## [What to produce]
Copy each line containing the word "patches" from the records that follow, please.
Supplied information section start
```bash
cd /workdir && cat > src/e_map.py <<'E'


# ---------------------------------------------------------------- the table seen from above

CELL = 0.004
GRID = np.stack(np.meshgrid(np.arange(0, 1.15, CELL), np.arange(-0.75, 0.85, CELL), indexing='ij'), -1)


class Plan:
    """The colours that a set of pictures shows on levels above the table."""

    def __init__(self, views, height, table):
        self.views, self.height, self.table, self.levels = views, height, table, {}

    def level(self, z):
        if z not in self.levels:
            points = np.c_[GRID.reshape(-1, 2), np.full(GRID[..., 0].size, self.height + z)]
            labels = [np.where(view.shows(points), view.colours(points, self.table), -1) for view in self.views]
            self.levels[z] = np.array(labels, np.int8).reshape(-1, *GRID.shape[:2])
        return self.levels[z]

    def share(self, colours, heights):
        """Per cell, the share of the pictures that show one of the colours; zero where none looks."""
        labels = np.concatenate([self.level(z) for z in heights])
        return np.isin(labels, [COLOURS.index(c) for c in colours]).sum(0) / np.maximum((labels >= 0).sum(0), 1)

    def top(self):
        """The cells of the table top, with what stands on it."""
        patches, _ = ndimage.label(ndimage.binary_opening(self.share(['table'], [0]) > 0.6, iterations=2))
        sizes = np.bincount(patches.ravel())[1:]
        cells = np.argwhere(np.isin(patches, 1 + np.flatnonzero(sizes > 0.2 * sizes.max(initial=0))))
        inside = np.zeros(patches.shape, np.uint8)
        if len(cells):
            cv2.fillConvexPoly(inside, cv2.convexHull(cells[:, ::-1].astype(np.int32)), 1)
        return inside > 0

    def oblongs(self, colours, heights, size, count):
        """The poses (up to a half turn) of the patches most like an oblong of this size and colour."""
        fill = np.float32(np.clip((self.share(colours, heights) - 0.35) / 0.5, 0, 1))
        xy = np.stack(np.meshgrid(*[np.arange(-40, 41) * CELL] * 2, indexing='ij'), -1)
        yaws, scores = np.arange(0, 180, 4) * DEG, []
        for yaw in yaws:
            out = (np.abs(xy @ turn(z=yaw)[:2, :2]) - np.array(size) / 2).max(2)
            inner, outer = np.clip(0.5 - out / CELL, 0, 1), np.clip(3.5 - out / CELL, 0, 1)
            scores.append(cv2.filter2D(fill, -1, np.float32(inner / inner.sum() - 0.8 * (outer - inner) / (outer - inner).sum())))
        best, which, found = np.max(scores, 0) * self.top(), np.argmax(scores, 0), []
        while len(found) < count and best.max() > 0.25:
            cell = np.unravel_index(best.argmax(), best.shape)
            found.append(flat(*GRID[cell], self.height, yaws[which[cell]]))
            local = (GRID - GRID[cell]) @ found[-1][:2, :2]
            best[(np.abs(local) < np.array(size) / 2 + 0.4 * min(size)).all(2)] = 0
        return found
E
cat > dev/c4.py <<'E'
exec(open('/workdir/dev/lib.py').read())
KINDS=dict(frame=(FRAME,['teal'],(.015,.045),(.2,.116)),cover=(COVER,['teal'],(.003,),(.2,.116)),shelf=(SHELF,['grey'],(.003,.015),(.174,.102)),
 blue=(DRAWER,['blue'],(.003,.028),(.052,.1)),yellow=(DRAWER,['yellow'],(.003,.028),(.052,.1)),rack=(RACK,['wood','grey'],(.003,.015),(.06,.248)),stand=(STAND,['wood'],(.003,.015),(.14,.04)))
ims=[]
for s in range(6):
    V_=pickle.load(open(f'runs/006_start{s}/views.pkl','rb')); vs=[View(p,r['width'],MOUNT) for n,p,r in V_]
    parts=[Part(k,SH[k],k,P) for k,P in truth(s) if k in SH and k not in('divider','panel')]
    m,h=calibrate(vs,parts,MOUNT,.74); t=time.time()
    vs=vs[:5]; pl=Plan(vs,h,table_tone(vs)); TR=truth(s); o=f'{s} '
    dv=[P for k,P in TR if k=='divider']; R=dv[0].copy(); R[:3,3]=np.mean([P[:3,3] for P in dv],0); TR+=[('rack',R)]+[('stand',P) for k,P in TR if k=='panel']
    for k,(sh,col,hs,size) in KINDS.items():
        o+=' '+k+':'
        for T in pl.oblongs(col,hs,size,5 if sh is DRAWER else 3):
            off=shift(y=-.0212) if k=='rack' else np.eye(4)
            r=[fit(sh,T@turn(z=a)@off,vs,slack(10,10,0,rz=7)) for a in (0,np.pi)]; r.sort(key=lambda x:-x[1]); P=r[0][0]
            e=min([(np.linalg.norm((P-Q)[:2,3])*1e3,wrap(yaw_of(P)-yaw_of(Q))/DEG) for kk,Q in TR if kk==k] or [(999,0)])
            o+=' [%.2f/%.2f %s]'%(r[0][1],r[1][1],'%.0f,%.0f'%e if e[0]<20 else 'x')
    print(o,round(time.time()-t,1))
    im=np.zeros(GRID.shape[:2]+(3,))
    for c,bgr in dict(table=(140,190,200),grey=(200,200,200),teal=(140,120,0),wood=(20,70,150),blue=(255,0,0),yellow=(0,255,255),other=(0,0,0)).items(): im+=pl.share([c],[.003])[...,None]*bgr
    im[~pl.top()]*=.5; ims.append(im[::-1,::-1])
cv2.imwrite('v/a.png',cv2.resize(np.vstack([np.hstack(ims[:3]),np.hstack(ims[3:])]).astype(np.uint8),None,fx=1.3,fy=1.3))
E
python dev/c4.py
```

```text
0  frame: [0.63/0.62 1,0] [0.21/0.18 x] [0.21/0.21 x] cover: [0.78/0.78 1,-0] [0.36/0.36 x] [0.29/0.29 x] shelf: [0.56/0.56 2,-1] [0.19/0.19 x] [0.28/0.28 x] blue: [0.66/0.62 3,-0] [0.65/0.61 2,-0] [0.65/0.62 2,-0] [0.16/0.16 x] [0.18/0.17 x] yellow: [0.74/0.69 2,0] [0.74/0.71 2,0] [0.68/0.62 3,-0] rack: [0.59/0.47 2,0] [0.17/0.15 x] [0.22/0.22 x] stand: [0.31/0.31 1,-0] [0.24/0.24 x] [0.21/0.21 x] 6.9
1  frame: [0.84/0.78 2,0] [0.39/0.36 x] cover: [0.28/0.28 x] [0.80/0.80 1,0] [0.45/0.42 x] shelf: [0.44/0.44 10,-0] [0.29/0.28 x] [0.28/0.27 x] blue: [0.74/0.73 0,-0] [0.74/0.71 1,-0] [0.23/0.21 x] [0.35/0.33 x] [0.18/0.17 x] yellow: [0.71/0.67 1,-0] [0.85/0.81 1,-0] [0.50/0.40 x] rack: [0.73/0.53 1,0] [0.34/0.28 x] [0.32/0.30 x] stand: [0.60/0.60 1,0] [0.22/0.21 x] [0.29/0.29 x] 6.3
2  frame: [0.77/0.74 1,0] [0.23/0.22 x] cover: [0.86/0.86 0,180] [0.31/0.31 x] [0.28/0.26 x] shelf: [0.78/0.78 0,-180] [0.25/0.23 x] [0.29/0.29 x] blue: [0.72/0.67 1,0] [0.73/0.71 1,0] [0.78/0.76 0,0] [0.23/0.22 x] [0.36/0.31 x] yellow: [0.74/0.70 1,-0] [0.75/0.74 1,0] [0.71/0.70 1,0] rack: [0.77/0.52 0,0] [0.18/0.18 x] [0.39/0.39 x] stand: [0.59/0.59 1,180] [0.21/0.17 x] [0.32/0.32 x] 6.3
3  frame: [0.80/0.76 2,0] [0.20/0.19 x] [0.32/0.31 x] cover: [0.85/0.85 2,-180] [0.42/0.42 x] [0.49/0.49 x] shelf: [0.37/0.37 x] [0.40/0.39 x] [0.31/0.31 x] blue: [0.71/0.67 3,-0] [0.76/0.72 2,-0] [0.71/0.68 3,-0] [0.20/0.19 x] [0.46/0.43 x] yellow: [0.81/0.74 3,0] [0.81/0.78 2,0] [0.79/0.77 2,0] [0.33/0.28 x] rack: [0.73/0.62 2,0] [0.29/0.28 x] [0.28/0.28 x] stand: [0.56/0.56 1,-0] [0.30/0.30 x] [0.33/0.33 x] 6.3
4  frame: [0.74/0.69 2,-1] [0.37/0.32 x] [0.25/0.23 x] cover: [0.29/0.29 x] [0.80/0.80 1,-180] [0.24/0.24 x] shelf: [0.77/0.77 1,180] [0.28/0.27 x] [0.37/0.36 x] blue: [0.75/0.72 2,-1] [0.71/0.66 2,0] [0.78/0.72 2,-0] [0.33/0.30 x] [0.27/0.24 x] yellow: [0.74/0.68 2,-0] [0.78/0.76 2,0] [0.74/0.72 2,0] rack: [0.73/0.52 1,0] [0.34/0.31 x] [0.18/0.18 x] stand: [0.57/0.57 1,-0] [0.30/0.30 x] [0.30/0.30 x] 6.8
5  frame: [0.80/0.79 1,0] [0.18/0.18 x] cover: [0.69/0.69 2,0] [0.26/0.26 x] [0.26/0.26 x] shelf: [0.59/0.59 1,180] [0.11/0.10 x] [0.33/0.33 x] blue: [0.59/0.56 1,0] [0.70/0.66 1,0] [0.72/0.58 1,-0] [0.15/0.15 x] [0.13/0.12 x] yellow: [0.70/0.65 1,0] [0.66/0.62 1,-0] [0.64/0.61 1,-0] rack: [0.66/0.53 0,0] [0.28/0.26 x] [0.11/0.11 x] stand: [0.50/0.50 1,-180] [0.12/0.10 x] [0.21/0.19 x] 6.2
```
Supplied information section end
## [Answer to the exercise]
        patches, _ = ndimage.label(ndimage.binary_opening(self.share(['table'], [0]) > 0.6, iterations=2))
        sizes = np.bincount(patches.ravel())[1:]
        cells = np.argwhere(np.isin(patches, 1 + np.flatnonzero(sizes > 0.2 * sizes.max(initial=0))))
        inside = np.zeros(patches.shape, np.uint8)
        """The poses (up to a half turn) of the patches most like an oblong of this size and colour."""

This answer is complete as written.